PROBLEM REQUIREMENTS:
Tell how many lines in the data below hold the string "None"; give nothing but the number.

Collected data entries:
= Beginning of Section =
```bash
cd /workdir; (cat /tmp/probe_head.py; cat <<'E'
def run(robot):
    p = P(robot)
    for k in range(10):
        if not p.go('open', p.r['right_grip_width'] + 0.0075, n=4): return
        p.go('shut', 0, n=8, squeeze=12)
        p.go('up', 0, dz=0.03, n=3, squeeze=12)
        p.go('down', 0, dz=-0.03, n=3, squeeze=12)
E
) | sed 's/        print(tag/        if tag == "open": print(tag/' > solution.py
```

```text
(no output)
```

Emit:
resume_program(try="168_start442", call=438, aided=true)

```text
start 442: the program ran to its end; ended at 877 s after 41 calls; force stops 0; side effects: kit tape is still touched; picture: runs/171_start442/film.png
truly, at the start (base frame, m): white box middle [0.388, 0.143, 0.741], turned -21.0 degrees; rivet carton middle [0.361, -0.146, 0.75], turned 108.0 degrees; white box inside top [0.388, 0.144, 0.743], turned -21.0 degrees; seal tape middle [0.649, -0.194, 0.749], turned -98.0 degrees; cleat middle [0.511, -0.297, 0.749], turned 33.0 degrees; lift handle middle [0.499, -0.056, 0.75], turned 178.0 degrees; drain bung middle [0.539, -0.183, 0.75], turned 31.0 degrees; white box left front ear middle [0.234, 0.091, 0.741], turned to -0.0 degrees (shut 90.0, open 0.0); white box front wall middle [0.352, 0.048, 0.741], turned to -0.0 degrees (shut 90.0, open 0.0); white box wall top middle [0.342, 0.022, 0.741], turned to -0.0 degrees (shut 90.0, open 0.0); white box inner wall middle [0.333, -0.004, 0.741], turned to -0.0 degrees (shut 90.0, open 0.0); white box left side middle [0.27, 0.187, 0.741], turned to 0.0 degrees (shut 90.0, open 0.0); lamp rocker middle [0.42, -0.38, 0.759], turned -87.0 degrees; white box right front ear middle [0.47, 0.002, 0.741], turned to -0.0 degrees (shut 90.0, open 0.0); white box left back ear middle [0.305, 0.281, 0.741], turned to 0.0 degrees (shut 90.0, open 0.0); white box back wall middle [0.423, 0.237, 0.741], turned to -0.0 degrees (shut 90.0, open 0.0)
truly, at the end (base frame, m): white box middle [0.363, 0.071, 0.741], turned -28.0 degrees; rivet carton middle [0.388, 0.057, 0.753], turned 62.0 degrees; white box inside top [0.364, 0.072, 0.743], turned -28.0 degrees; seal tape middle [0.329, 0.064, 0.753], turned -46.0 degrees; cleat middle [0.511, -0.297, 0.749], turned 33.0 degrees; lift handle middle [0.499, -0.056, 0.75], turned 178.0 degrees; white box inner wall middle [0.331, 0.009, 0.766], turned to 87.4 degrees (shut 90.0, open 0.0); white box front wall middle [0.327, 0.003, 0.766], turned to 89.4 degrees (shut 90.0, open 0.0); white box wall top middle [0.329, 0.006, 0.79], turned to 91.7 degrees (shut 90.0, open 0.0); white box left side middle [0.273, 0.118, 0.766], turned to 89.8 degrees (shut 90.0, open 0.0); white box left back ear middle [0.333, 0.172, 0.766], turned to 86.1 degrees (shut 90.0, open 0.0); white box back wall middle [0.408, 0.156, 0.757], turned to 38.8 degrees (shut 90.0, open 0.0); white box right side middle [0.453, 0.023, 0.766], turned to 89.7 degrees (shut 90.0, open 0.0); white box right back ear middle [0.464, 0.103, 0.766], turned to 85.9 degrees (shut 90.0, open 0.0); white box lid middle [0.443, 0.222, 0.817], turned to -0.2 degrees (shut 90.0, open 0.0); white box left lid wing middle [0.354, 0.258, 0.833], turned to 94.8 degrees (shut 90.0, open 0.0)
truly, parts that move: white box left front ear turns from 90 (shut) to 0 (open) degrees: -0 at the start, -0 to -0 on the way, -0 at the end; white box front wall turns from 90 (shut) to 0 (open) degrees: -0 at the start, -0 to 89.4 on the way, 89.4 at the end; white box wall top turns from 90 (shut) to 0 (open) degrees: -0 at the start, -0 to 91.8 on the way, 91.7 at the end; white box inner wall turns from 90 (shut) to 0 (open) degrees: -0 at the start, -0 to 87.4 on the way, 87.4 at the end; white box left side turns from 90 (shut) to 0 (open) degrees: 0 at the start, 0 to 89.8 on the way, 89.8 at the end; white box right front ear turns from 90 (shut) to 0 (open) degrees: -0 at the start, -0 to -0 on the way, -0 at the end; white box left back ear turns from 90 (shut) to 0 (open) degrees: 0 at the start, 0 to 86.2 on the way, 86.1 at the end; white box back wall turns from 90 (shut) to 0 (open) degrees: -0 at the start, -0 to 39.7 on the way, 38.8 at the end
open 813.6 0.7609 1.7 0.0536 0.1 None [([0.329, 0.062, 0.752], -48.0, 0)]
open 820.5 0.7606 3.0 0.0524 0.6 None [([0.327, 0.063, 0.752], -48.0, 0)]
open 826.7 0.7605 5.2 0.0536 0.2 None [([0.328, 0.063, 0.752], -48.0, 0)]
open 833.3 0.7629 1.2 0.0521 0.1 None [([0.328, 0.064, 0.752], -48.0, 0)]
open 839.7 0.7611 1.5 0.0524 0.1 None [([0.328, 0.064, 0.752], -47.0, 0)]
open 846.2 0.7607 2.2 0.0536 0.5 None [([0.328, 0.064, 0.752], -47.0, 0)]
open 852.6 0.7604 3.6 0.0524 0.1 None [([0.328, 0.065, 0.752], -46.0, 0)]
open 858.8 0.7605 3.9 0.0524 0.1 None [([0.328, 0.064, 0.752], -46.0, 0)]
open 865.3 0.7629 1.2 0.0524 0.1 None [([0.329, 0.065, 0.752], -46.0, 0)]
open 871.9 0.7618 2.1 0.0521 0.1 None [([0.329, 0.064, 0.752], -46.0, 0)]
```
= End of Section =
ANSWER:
10